Publié le 14 février 2026 à 08h15. Face à la montée en puissance de BYD, Ford opère une transformation radicale de sa stratégie électrique, misant sur la simplification, la réduction des coûts et des alliances stratégiques pour rester compétitif sur le marché mondial.
- En 2025, BYD a dépassé Ford en volume de ventes mondiales, devenant le sixième constructeur automobile au monde.
- Ford adopte une nouvelle plateforme électrique universelle, conçue pour réduire le nombre de pièces et les coûts de production.
- L’entreprise américaine renforce ses partenariats, notamment avec Renault, et étudie la possibilité de s’approvisionner en batteries auprès de BYD et Geely.
Le secteur automobile mondial a connu un bouleversement majeur en 2025. Pour la première fois de son histoire, le constructeur chinois BYD a dépassé Ford en termes de ventes mondiales, s’imposant comme un acteur incontournable du marché. Face à cette nouvelle donne, Jim Farley, PDG de Ford, a choisi de ne pas reculer, mais de lancer une transformation profonde inspirée du modèle chinois : rendre la voiture électrique accessible au plus grand nombre grâce à la simplicité et à un contrôle rigoureux des coûts.
Ford abandonne ainsi l’idée de se concentrer sur des SUV électriques haut de gamme et des pick-up équipés de batteries surdimensionnées. L’entreprise privilégie désormais une approche pragmatique, visant à égaler les coûts de fabrication de BYD, une stratégie baptisée « la recherche de la physique » plutôt que de la force brute. Farley a affirmé que son entreprise « ne renonce pas aux véhicules électriques ».
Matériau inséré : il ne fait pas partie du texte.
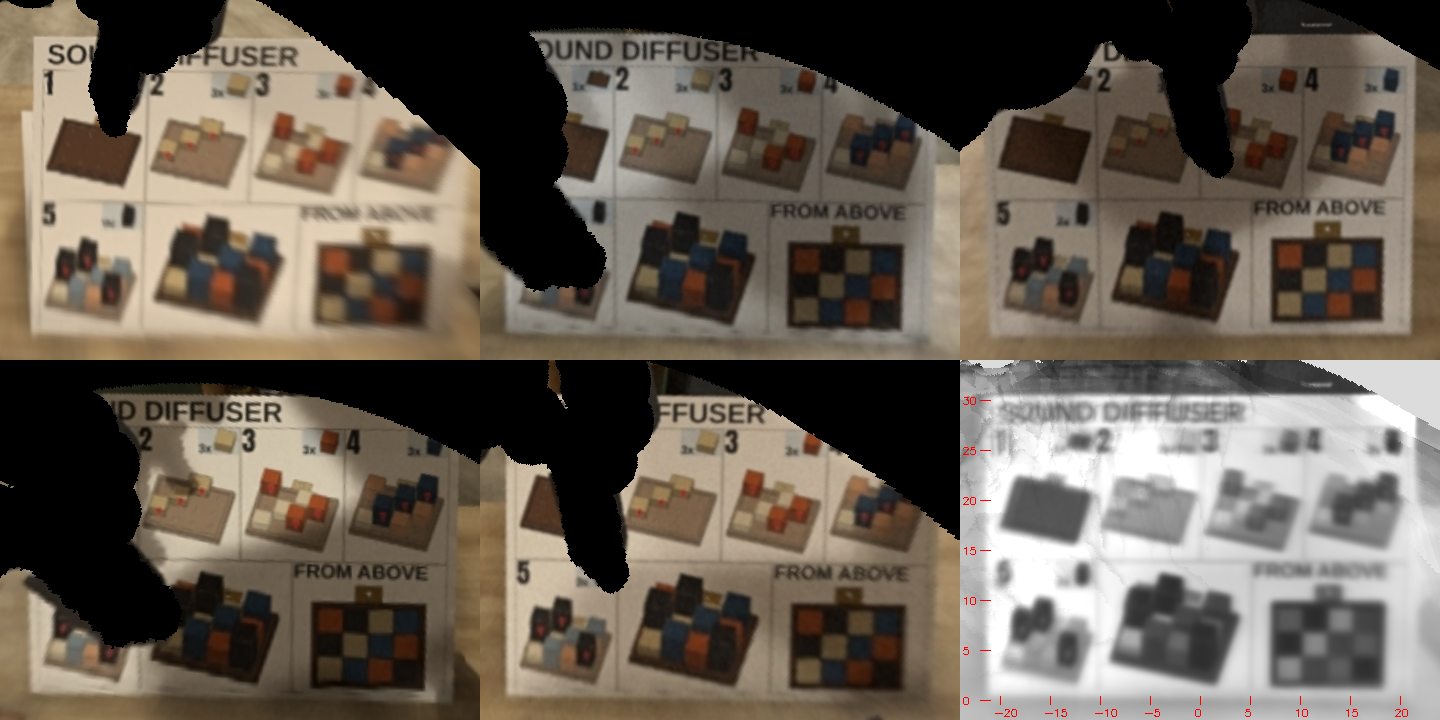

La clé de cette renaissance réside dans la nouvelle plateforme électrique universelle. Fruit du travail d’une équipe d’ingénieurs de pointe dans un projet ultra-secret, cette architecture a été pensée selon un principe simple : éliminer tout ce qui est superflu. Selon Farley, cette plateforme permet de réduire de 20 % le nombre de pièces par rapport à un véhicule conventionnel. Ford s’inspire également du système de production de Tesla pour optimiser son efficacité.
L’optimisation ne se limite pas aux composants. La plateforme intègre des améliorations d’efficacité dignes du savoir-faire de BYD :
- Une réduction de 25 % du nombre de fixations (vis et clips) dans l’ensemble du véhicule.
- Une diminution de 40 % du nombre de postes de travail sur la chaîne de montage.
- Un processus d’assemblage 15 % plus rapide que les standards actuels.
- Un câblage et des connecteurs considérablement réduits pour simplifier l’électronique.
Le premier véhicule à bénéficier de cette nouvelle approche ne sera pas une citadine, mais un pick-up de taille moyenne, dont la commercialisation est prévue en 2027. Ford vise un prix de départ d’environ 30 000 $ (soit environ 27 900 euros au taux de change actuel), afin de proposer un véhicule performant et spacieux, plus abordable que de nombreuses voitures à moteur thermique.
Cette stratégie est une réponse directe à la progression des marques chinoises sur des marchés clés, comme le Mexique, où BYD détient déjà 70 % des parts de marché dans le secteur de l’électrique avec des modèles dont les prix varient entre 18 000 et 53 000 dollars. Ford souhaite prouver qu’il est capable de fabriquer aux États-Unis à des coûts compétitifs, en s’appuyant sur son expertise dans les véhicules utilitaires, tout en adoptant l’agilité et l’innovation d’une startup technologique.
Pour accélérer sa transition, Ford s’appuie également sur des partenaires externes, notamment en Europe, où la marque a renforcé sa collaboration avec Renault pour lancer plus rapidement des véhicules électriques abordables, en partageant les coûts de développement et les plateformes pour réduire les prix de vente.
Des rumeurs évoquent également des négociations avec BYD pour la fourniture de cellules de batterie pour ses futurs modèles hybrides, ainsi qu’avec Geely pour un partenariat plus large. Cette possible alliance témoigne de la volonté de Ford de s’associer à ses concurrents dans la chaîne d’approvisionnement si cela lui permet d’atteindre les marges bénéficiaires nécessaires pour que sa division électrique, qui a subi des pertes de 19,5 milliards de dollars lors de sa récente restructuration, devienne rentable d’ici 2029.